Von Falk Steiner | 22.02.2015
    Ein Radpanzer Boxer der Bundeswehr fährt in Masar-i-Scharif in Afghanistan durch das Gelände.
    Ein Radpanzer Boxer der Bundeswehr bei einem Einsatz in Afghanistan. (picture-alliance/ dpa / Maurizio Gambarini)
    Litauen hatte bei der Bundesregierung angefragt, deutsche Truppentransporter vom Typ Boxer direkt über diese zu bestellen. Durch eine solche direkte Anfrage bei der Bundesregierung könnte das Verfahren schneller abgewickelt werden, als wenn die gepanzerten Fahrzeuge auf normalem Weg beim Hersteller in Auftrag gegeben würden, so offenbar die Hoffnung der Litauer.
    Der Boxer, den das kleine baltische Land gerne hätte, ist ein Truppentransporter, der in niederländisch-deutscher Kooperation entwickelt wurde. Mehrere hundert dieser Fahrzeuge haben das niederländische und das deutsche Militär bestellt, ausgeliefert werden sie schrittweise seit 2011.
    Abgabe der Fahrzeuge sei nicht vorgesehen
    Doch die Anfrage des NATO-Partners, so berichtete zuerst die "Welt am Sonntag", wurde negativ beschieden: Eine Abgabe von gepanzerten Transportfahrzeugen der Bundeswehr oder der Weiterkauf von Fahrzeugen, die in den nächsten Jahren beschafft werden sollen, sei nicht vorgesehen, so ein Sprecher des Verteidigungsministeriums. Kritik an dieser Absage kommt von Verteidigungspolitikern im Bundestag:
    "Die drei baltischen Staaten sind Mitglieder in der NATO und wir haben eine kollektive Verantwortung das NATO-Gebiet zu schützen. Die Streitkräfte dort sind sehr, sehr klein und hätten alleine gegen Russland überhaupt keine Chance. Und sie erhalten ihre Sicherheit eben in diesem kollektiven Verteidigungsbündnis. Aber auch sie selbst müssen ja ihre Beiträge in das Bündnis einbringen und leistungsfähiger werden", sagt Rainer Arnold, verteidigungspolitischer Sprecher der SPD-Bundestagsfraktion. Er forderte die Bundesregierung auf:
    "Ich denke, sie sollte wirklich nochmals prüfen, ob es nicht noch eine Möglichkeit gibt, mit Litauen ins Gespräch zu kommen und Lösungen zu finden, die sowohl unseren Bedarf bei den Boxern auf der Zeitschiene vernünftig befriedigen als auch den Litauern signalisieren: Wir lassen euch in dieser Situation nicht einfach auf der Warteliste stehe und sorgt mal selbst dafür, wie ihr zu euren geschützten Systemen kommt, sondern Deutschland sieht sich hier in der NATO in der Verantwortung."
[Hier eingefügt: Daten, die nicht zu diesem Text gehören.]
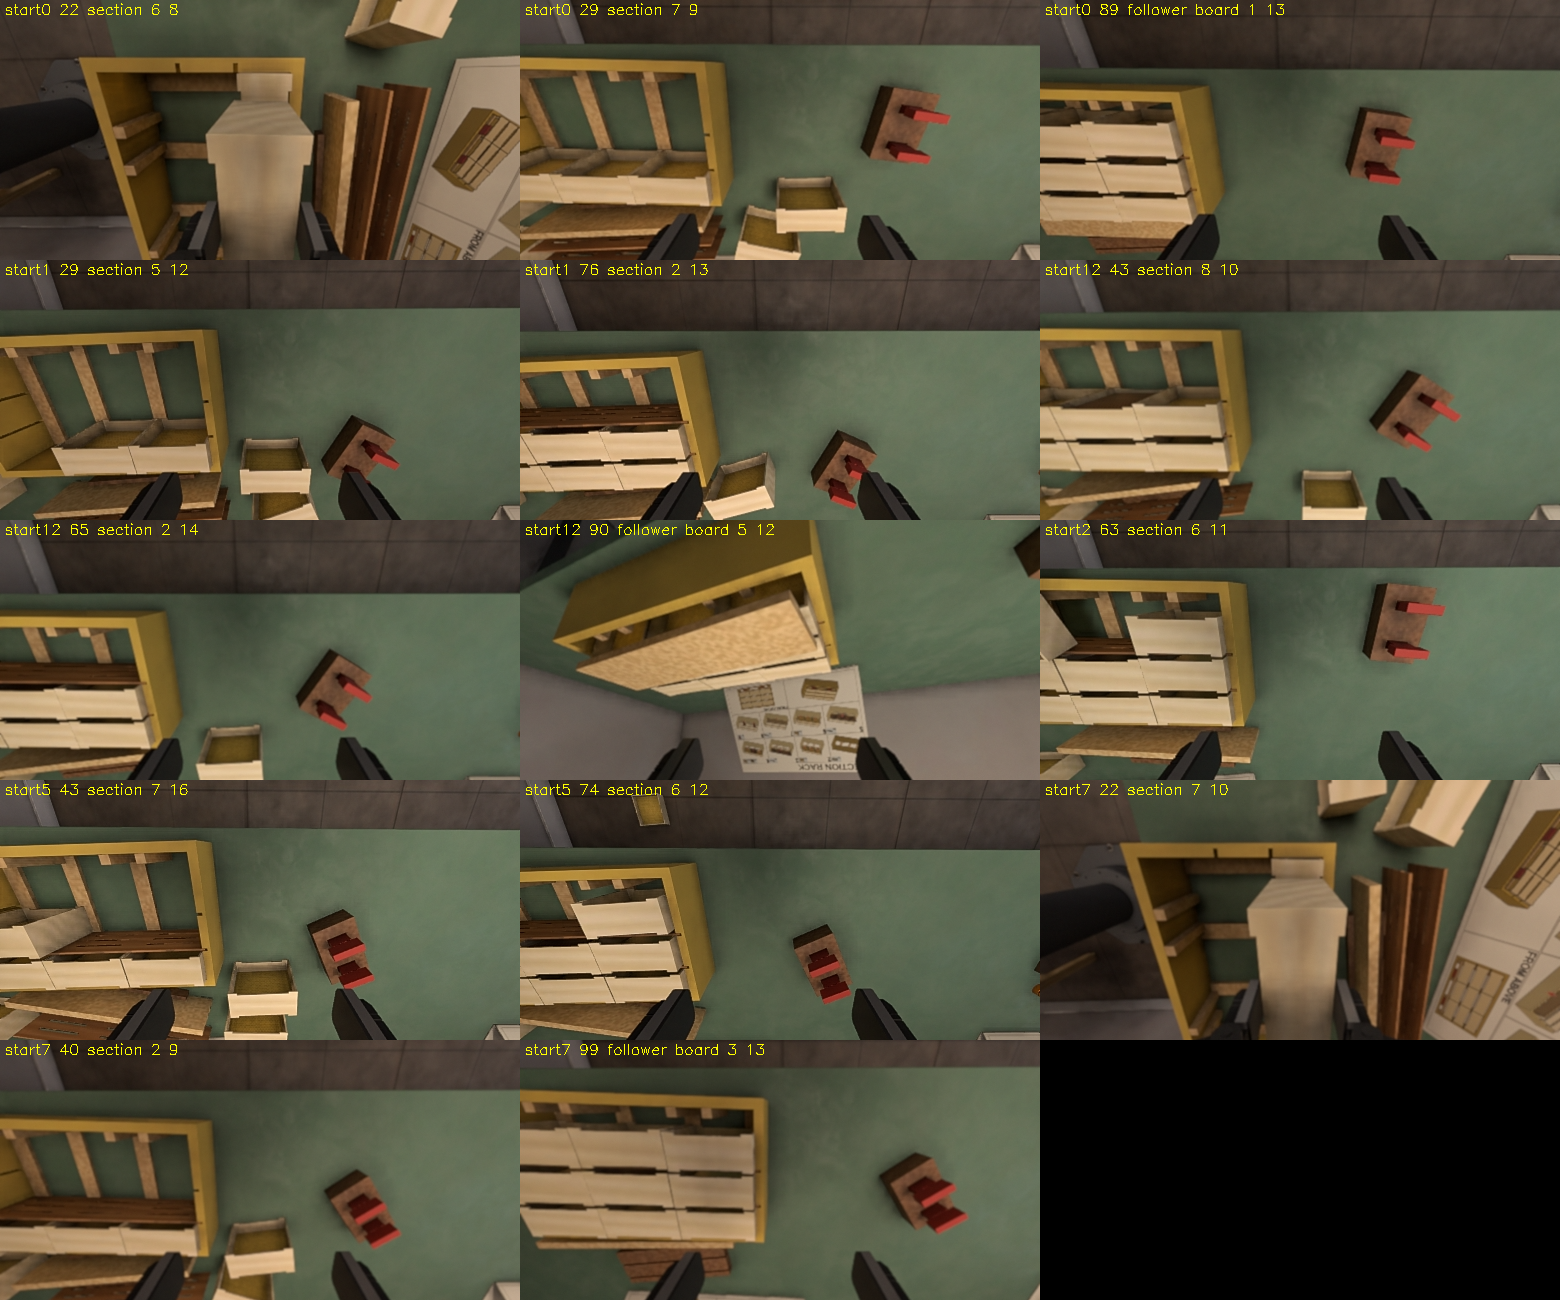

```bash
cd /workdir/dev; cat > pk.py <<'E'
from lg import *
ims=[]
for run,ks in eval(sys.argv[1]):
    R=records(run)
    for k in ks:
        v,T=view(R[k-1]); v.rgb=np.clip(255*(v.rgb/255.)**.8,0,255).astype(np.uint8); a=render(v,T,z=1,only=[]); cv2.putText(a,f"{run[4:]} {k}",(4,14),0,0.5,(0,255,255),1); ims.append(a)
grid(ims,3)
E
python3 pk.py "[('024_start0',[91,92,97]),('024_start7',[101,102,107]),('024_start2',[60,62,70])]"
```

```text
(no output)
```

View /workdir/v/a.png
    Mehr Unterstützung für Partner gefordert
    Auch der verteidigungspolitische Sprecher der Unionsfraktion, Florian Hahn forderte mehr Unterstützung für die Verbündeten. Die verteidigungspolitische Sprecherin der Grünen Agnieszka Brugger geht mit ihrer Kritik noch weiter:
    "Einerseits winkt man ohne Skrupel Rüstungsexporte in Staaten wie Saudi-Arabien, Ägypten und Algerien durch, wo Menschenrechte systematisch verletzt werden. Andererseits sagt man kategorisch nein an einen Partner, der in der NATO ist und um Fahrzeuge bittet."
    Das ging nicht zusammen und sei symptomatisch für das Chaos in der Rüstungsexportpolitik der Bundesregierung, so Brugger.
    Das zeige sich auch daran, dass die Bundeswehr selbst nun mehr Fahrzeuge vom Typ Boxer bekommen solle. Man habe gesagt, so die Grünen-Verteidigungspolitikerin:
    "Wir in Deutschland bräuchten jetzt mehr Boxer, aufgrund der geänderten Sicherheitslage in Europa mit Blick auf Russland. Und gleichzeitig verwehrt man dann einem Partner wie Litauen dieses. Da wird nochmals deutlich, es gibt hier offensichtlich keine klare Linie in der Politik."
    Es bleibt also einiges zu erklären für Bundesverteidigungsministerin Ursula von der Leyen.